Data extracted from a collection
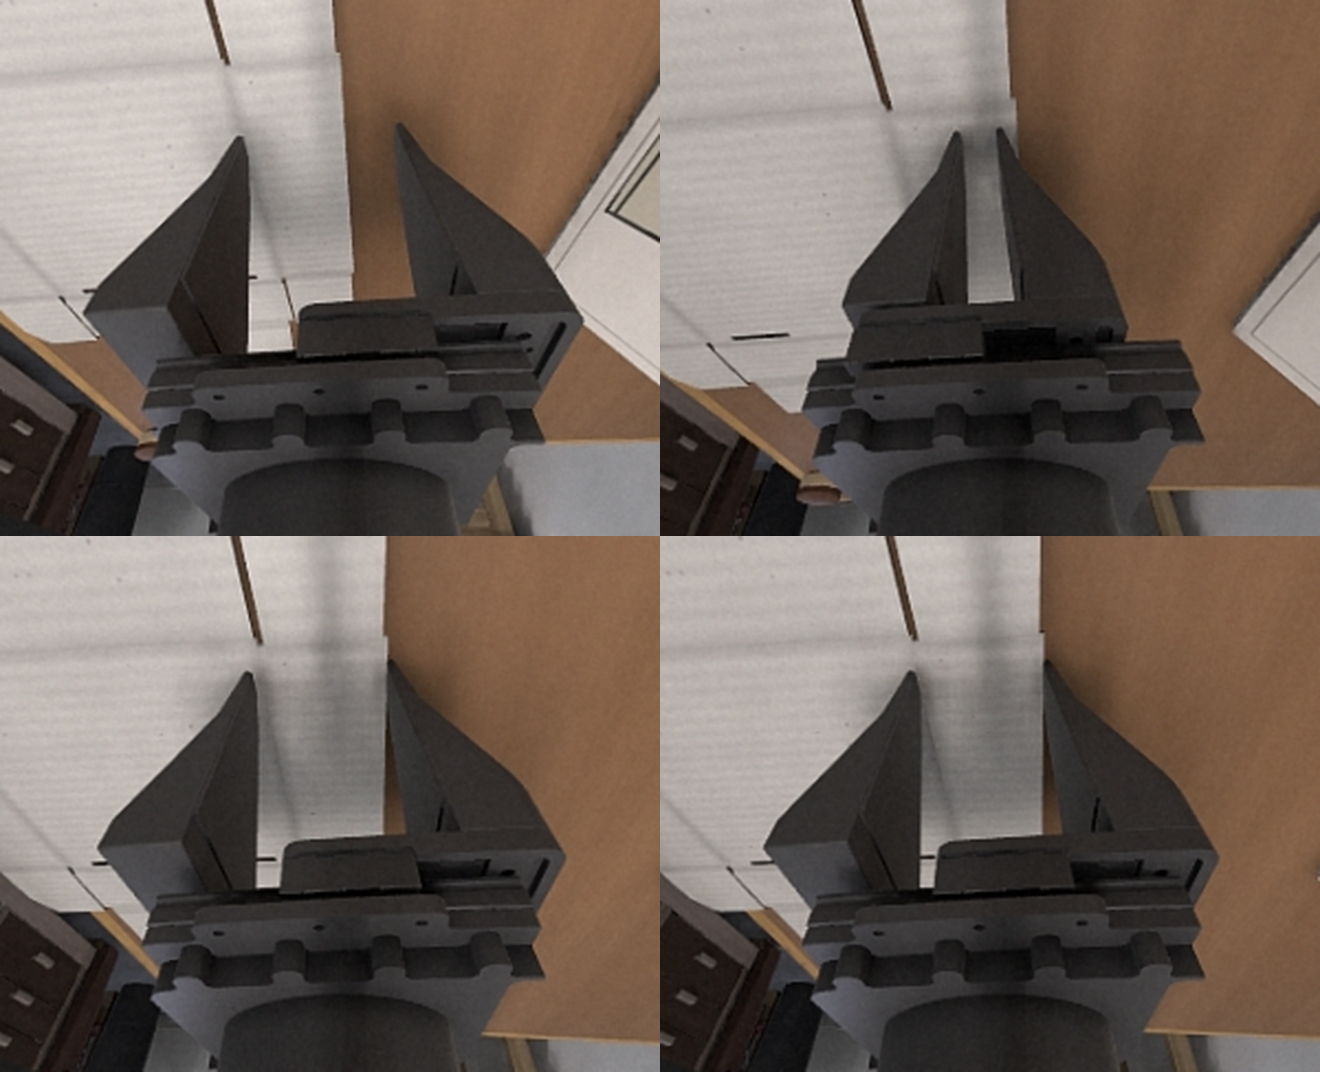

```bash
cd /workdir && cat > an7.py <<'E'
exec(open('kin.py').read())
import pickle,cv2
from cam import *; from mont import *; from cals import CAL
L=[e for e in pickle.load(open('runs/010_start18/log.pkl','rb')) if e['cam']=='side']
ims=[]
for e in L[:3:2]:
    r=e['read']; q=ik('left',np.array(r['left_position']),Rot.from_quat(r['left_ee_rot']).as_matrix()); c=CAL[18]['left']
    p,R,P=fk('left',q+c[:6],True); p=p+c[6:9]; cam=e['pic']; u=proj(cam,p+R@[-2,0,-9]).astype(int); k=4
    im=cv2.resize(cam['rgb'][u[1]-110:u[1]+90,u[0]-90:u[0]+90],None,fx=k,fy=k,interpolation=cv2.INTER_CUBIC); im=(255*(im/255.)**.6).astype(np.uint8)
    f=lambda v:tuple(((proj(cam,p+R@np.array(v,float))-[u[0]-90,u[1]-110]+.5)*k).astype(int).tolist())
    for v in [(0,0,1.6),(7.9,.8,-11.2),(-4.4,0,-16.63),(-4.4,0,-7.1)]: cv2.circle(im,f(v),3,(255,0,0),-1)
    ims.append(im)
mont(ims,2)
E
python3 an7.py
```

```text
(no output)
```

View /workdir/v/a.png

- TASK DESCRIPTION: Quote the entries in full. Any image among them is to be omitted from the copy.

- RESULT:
```bash
cd /workdir && cat > an7.py <<'E'
exec(open('kin.py').read())
import pickle,cv2
from cam import *; from mont import *; from cals import CAL
L=[e for e in pickle.load(open('runs/010_start18/log.pkl','rb')) if e['cam']=='side']
ims=[]
for e in L[:3:2]:
    r=e['read']; q=ik('left',np.array(r['left_position']),Rot.from_quat(r['left_ee_rot']).as_matrix()); c=CAL[18]['left']
    p,R,P=fk('left',q+c[:6],True); p=p+c[6:9]; cam=e['pic']; u=proj(cam,p+R@[-2,0,-9]).astype(int); k=4
    im=cv2.resize(cam['rgb'][u[1]-110:u[1]+90,u[0]-90:u[0]+90],None,fx=k,fy=k,interpolation=cv2.INTER_CUBIC); im=(255*(im/255.)**.6).astype(np.uint8)
    f=lambda v:tuple(((proj(cam,p+R@np.array(v,float))-[u[0]-90,u[1]-110]+.5)*k).astype(int).tolist())
    for v in [(0,0,1.6),(7.9,.8,-11.2),(-4.4,0,-16.63),(-4.4,0,-7.1)]: cv2.circle(im,f(v),3,(255,0,0),-1)
    ims.append(im)
mont(ims,2)
E
python3 an7.py
```

```text
(no output)
```

View /workdir/v/a.png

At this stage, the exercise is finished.